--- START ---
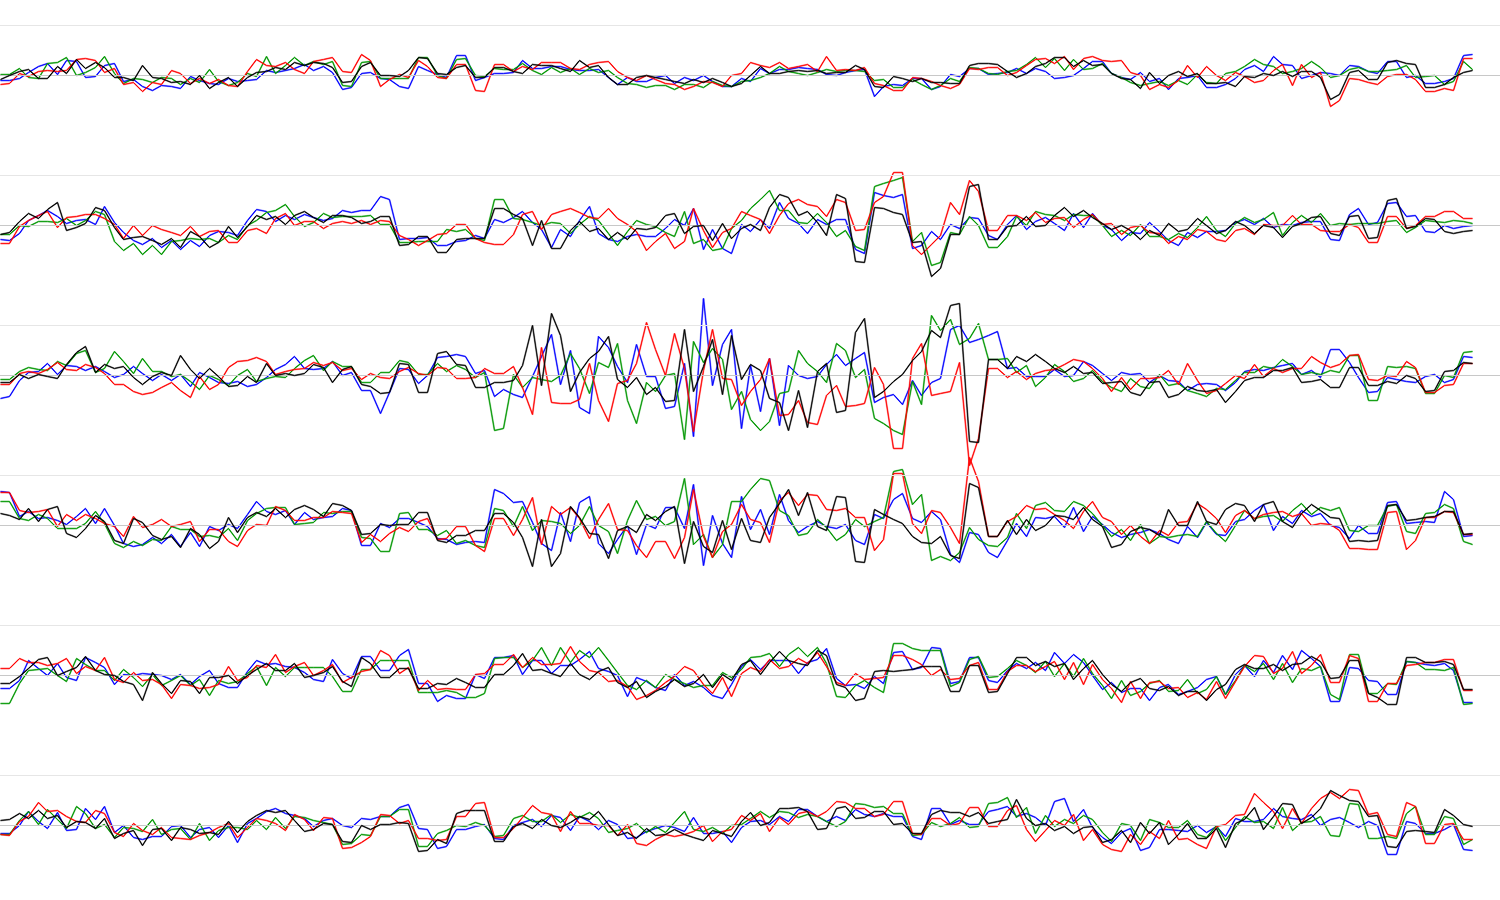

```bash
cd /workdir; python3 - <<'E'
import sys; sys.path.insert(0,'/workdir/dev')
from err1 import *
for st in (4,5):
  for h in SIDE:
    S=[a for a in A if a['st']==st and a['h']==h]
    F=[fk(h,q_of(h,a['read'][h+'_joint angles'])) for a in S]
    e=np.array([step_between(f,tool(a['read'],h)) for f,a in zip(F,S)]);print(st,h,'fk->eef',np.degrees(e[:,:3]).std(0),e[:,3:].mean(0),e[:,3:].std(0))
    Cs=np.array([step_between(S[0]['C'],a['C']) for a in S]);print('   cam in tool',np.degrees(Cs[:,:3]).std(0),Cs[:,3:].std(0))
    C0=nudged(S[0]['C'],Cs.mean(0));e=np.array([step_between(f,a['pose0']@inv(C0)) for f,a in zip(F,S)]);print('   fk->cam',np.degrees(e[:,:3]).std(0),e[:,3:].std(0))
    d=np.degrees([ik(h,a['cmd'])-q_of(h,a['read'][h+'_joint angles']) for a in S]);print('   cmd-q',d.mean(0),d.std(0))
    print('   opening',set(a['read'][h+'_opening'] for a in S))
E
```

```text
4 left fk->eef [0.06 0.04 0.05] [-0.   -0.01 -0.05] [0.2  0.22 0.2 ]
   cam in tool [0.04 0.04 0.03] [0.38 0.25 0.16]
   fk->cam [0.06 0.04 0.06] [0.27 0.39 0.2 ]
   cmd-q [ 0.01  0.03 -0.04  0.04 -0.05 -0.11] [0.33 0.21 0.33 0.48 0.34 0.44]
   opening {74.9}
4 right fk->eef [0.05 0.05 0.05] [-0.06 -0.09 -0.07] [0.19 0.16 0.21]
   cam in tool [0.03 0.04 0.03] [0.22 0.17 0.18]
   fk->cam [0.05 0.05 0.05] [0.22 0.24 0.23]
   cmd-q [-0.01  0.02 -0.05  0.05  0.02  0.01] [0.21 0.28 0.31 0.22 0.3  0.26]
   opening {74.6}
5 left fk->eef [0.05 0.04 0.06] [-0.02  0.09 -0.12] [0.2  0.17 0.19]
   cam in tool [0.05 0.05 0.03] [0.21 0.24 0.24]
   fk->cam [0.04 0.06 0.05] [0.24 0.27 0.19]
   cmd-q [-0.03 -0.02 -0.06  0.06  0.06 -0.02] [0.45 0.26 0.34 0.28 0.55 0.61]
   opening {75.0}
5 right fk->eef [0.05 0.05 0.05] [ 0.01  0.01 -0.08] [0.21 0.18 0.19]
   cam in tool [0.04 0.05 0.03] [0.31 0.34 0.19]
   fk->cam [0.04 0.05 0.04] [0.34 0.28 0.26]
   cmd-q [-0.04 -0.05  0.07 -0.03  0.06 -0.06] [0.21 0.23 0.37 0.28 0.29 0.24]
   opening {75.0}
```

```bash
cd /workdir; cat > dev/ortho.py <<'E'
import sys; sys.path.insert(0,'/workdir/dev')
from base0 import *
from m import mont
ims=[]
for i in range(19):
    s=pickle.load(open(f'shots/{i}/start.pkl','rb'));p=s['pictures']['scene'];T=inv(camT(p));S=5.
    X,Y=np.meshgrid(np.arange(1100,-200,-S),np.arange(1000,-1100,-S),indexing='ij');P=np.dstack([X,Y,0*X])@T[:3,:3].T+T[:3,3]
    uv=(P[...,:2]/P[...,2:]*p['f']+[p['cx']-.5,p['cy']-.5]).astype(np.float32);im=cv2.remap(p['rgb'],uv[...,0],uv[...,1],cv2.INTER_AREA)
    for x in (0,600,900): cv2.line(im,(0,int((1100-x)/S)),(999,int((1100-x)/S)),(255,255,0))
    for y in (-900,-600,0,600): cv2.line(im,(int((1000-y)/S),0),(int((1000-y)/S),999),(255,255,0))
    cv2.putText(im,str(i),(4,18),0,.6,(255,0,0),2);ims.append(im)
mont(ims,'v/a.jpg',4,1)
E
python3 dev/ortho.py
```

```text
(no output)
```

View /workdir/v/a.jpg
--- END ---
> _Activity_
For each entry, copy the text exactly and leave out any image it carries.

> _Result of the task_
```bash
cd /workdir; python3 - <<'E'
import sys; sys.path.insert(0,'/workdir/dev')
from err1 import *
for st in (4,5):
  for h in SIDE:
    S=[a for a in A if a['st']==st and a['h']==h]
    F=[fk(h,q_of(h,a['read'][h+'_joint angles'])) for a in S]
    e=np.array([step_between(f,tool(a['read'],h)) for f,a in zip(F,S)]);print(st,h,'fk->eef',np.degrees(e[:,:3]).std(0),e[:,3:].mean(0),e[:,3:].std(0))
    Cs=np.array([step_between(S[0]['C'],a['C']) for a in S]);print('   cam in tool',np.degrees(Cs[:,:3]).std(0),Cs[:,3:].std(0))
    C0=nudged(S[0]['C'],Cs.mean(0));e=np.array([step_between(f,a['pose0']@inv(C0)) for f,a in zip(F,S)]);print('   fk->cam',np.degrees(e[:,:3]).std(0),e[:,3:].std(0))
    d=np.degrees([ik(h,a['cmd'])-q_of(h,a['read'][h+'_joint angles']) for a in S]);print('   cmd-q',d.mean(0),d.std(0))
    print('   opening',set(a['read'][h+'_opening'] for a in S))
E
```

```text
4 left fk->eef [0.06 0.04 0.05] [-0.   -0.01 -0.05] [0.2  0.22 0.2 ]
   cam in tool [0.04 0.04 0.03] [0.38 0.25 0.16]
   fk->cam [0.06 0.04 0.06] [0.27 0.39 0.2 ]
   cmd-q [ 0.01  0.03 -0.04  0.04 -0.05 -0.11] [0.33 0.21 0.33 0.48 0.34 0.44]
   opening {74.9}
4 right fk->eef [0.05 0.05 0.05] [-0.06 -0.09 -0.07] [0.19 0.16 0.21]
   cam in tool [0.03 0.04 0.03] [0.22 0.17 0.18]
   fk->cam [0.05 0.05 0.05] [0.22 0.24 0.23]
   cmd-q [-0.01  0.02 -0.05  0.05  0.02  0.01] [0.21 0.28 0.31 0.22 0.3  0.26]
   opening {74.6}
5 left fk->eef [0.05 0.04 0.06] [-0.02  0.09 -0.12] [0.2  0.17 0.19]
   cam in tool [0.05 0.05 0.03] [0.21 0.24 0.24]
   fk->cam [0.04 0.06 0.05] [0.24 0.27 0.19]
   cmd-q [-0.03 -0.02 -0.06  0.06  0.06 -0.02] [0.45 0.26 0.34 0.28 0.55 0.61]
   opening {75.0}
5 right fk->eef [0.05 0.05 0.05] [ 0.01  0.01 -0.08] [0.21 0.18 0.19]
   cam in tool [0.04 0.05 0.03] [0.31 0.34 0.19]
   fk->cam [0.04 0.05 0.04] [0.34 0.28 0.26]
   cmd-q [-0.04 -0.05  0.07 -0.03  0.06 -0.06] [0.21 0.23 0.37 0.28 0.29 0.24]
   opening {75.0}
```

```bash
cd /workdir; cat > dev/ortho.py <<'E'
import sys; sys.path.insert(0,'/workdir/dev')
from base0 import *
from m import mont
ims=[]
for i in range(19):
    s=pickle.load(open(f'shots/{i}/start.pkl','rb'));p=s['pictures']['scene'];T=inv(camT(p));S=5.
    X,Y=np.meshgrid(np.arange(1100,-200,-S),np.arange(1000,-1100,-S),indexing='ij');P=np.dstack([X,Y,0*X])@T[:3,:3].T+T[:3,3]
    uv=(P[...,:2]/P[...,2:]*p['f']+[p['cx']-.5,p['cy']-.5]).astype(np.float32);im=cv2.remap(p['rgb'],uv[...,0],uv[...,1],cv2.INTER_AREA)
    for x in (0,600,900): cv2.line(im,(0,int((1100-x)/S)),(999,int((1100-x)/S)),(255,255,0))
    for y in (-900,-600,0,600): cv2.line(im,(int((1000-y)/S),0),(int((1000-y)/S),999),(255,255,0))
    cv2.putText(im,str(i),(4,18),0,.6,(255,0,0),2);ims.append(im)
mont(ims,'v/a.jpg',4,1)
E
python3 dev/ortho.py
```

```text
(no output)
```

View /workdir/v/a.jpg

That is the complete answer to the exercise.